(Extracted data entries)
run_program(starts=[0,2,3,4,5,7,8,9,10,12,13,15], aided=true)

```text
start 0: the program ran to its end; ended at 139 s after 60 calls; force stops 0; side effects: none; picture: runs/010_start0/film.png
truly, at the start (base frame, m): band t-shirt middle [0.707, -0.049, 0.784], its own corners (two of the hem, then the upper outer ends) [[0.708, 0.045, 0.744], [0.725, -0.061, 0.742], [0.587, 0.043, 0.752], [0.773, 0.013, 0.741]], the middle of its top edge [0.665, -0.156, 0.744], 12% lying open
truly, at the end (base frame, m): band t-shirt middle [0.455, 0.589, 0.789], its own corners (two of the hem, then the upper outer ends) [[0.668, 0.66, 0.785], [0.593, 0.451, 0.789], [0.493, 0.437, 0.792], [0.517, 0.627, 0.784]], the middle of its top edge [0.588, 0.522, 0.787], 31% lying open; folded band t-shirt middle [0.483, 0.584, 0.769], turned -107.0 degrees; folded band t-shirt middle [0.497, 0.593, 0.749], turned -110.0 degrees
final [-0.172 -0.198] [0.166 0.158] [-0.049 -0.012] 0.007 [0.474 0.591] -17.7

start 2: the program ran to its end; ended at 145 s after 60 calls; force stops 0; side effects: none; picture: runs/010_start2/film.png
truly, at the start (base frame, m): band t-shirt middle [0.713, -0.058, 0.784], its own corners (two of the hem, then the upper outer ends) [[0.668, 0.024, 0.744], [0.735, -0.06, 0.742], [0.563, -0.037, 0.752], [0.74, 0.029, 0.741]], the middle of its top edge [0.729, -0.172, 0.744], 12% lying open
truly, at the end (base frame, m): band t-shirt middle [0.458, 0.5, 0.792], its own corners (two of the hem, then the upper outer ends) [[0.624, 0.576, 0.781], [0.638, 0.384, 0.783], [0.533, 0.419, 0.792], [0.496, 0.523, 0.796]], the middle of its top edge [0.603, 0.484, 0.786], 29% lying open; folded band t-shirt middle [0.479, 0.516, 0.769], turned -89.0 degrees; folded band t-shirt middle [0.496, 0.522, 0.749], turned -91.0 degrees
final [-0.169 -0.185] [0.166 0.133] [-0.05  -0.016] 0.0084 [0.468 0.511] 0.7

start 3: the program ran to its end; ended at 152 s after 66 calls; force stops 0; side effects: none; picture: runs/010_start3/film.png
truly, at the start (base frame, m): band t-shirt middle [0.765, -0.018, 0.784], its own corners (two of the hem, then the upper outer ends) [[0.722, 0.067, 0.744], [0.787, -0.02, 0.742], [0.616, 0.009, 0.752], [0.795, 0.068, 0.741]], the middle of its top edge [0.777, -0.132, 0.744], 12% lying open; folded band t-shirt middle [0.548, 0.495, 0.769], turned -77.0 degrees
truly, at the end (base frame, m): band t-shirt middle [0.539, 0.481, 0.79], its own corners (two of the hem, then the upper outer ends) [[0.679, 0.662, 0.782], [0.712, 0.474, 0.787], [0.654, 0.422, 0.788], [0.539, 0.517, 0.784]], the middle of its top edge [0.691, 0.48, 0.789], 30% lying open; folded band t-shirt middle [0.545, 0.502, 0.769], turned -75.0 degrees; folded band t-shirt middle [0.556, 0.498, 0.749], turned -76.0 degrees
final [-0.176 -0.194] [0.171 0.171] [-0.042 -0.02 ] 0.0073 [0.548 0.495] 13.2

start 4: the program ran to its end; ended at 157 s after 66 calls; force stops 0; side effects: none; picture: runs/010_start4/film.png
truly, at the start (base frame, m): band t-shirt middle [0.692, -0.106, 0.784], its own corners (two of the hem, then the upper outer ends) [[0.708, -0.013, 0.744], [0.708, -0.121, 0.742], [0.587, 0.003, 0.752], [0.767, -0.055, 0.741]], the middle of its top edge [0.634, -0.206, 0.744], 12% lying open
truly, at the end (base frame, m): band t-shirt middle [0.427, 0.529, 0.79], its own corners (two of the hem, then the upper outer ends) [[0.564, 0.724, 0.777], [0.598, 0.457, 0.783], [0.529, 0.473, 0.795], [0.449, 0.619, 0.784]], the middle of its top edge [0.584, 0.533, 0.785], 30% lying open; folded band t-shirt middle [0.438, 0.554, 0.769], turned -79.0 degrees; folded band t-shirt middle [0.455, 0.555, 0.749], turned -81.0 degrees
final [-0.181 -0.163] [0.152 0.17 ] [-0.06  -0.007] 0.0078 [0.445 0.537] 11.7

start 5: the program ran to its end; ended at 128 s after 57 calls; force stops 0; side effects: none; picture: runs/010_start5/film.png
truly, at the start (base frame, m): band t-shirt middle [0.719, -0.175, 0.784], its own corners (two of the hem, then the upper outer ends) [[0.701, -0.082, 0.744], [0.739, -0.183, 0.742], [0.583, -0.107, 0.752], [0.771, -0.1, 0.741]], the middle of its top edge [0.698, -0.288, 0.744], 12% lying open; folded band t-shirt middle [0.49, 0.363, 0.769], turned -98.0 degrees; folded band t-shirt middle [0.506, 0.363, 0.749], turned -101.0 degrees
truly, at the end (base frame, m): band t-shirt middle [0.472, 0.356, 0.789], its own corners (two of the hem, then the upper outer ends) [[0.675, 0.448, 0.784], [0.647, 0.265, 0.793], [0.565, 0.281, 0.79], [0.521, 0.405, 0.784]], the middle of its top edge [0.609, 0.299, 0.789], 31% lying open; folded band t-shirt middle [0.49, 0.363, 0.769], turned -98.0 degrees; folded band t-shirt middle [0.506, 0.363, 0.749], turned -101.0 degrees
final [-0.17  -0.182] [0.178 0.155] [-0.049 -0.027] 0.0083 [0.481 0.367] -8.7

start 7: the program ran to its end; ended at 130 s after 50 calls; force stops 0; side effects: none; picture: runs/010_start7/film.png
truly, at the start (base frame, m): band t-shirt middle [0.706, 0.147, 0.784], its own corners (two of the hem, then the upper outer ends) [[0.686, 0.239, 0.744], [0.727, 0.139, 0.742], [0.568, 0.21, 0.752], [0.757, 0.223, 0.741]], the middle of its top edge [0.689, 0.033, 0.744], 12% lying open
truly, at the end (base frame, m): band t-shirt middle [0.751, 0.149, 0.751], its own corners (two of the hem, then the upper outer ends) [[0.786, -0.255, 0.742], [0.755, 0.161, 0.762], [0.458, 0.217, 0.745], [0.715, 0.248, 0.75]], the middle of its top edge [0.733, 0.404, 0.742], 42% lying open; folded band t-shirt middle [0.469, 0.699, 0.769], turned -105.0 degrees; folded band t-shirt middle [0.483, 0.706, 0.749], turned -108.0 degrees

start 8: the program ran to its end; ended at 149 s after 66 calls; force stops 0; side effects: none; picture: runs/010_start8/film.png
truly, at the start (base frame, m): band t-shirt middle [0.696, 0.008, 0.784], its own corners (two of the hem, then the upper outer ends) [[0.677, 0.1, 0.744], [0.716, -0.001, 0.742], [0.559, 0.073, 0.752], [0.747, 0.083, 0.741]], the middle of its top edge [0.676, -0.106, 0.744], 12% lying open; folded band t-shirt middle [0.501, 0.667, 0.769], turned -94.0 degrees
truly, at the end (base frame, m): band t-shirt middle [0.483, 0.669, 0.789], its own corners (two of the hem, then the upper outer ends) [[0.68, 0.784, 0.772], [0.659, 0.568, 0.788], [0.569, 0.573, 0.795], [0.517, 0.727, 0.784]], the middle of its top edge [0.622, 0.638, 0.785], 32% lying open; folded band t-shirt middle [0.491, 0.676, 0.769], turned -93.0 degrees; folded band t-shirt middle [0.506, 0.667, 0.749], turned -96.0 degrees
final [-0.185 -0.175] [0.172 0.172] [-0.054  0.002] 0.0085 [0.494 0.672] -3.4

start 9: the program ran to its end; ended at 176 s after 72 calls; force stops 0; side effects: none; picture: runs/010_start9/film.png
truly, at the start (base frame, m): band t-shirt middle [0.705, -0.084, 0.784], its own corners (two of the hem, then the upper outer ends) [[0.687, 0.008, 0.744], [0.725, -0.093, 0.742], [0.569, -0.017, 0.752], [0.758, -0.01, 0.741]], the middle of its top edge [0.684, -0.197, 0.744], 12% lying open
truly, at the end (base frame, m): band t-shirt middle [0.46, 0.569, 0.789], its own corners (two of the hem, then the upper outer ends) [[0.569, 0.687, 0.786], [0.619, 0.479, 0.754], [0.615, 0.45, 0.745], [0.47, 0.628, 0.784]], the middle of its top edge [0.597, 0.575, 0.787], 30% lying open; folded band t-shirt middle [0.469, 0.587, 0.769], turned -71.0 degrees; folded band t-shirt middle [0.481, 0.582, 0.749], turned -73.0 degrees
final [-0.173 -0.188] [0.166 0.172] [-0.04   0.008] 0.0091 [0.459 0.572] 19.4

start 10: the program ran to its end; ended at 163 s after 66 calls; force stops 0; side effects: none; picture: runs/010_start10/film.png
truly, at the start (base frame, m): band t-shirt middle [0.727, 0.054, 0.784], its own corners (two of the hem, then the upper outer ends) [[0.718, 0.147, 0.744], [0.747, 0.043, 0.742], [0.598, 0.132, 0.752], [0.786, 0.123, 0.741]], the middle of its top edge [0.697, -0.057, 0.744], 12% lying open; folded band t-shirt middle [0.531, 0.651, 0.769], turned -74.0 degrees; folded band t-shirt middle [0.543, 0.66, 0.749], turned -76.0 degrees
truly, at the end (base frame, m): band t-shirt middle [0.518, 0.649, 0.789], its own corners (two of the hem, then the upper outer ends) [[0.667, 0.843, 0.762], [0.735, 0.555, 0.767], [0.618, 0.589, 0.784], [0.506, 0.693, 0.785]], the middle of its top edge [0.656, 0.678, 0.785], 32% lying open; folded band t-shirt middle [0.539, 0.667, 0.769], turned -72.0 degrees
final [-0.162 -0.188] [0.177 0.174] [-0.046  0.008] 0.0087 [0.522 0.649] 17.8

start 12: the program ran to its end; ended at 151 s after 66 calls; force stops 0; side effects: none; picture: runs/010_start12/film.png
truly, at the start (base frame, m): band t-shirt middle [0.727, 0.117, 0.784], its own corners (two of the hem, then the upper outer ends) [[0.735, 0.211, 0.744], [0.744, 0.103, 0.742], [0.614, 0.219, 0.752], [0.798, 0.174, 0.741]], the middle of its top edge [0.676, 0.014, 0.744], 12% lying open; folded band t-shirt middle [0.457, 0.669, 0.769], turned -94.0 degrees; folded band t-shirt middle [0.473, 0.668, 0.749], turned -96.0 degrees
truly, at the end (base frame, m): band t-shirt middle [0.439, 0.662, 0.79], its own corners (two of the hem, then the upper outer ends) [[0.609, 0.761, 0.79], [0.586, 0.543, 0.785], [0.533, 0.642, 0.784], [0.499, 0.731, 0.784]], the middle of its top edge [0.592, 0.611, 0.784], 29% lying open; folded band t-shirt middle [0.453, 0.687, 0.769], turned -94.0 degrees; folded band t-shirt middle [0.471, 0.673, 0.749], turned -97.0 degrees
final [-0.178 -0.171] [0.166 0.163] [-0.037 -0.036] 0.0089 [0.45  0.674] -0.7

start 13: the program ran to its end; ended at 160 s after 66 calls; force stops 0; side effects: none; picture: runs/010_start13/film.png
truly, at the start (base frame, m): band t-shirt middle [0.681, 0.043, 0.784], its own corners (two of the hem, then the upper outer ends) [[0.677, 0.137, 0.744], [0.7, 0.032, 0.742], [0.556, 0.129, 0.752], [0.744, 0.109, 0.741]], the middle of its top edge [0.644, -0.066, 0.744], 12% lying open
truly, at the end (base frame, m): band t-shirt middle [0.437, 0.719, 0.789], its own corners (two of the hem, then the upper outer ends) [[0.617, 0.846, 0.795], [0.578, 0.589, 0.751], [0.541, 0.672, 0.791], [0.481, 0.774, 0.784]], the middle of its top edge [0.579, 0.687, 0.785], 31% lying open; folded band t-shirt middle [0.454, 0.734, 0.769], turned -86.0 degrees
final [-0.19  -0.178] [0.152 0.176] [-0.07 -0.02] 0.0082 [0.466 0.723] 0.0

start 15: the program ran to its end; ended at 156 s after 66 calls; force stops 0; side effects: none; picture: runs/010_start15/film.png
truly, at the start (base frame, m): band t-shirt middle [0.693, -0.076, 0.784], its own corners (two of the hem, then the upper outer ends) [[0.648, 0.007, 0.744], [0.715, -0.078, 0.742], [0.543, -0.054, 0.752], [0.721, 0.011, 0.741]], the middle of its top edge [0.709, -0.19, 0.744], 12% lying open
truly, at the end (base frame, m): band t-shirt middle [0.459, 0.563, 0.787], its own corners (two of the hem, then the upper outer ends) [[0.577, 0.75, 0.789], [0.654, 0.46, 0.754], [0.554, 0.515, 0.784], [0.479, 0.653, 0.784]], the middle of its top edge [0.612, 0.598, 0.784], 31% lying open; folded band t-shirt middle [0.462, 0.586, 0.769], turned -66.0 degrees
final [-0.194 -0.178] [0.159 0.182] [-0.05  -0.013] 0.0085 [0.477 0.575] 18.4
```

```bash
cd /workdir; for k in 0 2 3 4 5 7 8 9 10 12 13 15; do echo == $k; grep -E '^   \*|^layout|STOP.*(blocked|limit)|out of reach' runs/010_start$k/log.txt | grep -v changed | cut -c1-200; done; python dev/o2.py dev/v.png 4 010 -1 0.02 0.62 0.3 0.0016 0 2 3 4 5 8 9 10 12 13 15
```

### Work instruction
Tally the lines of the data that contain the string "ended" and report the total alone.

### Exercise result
12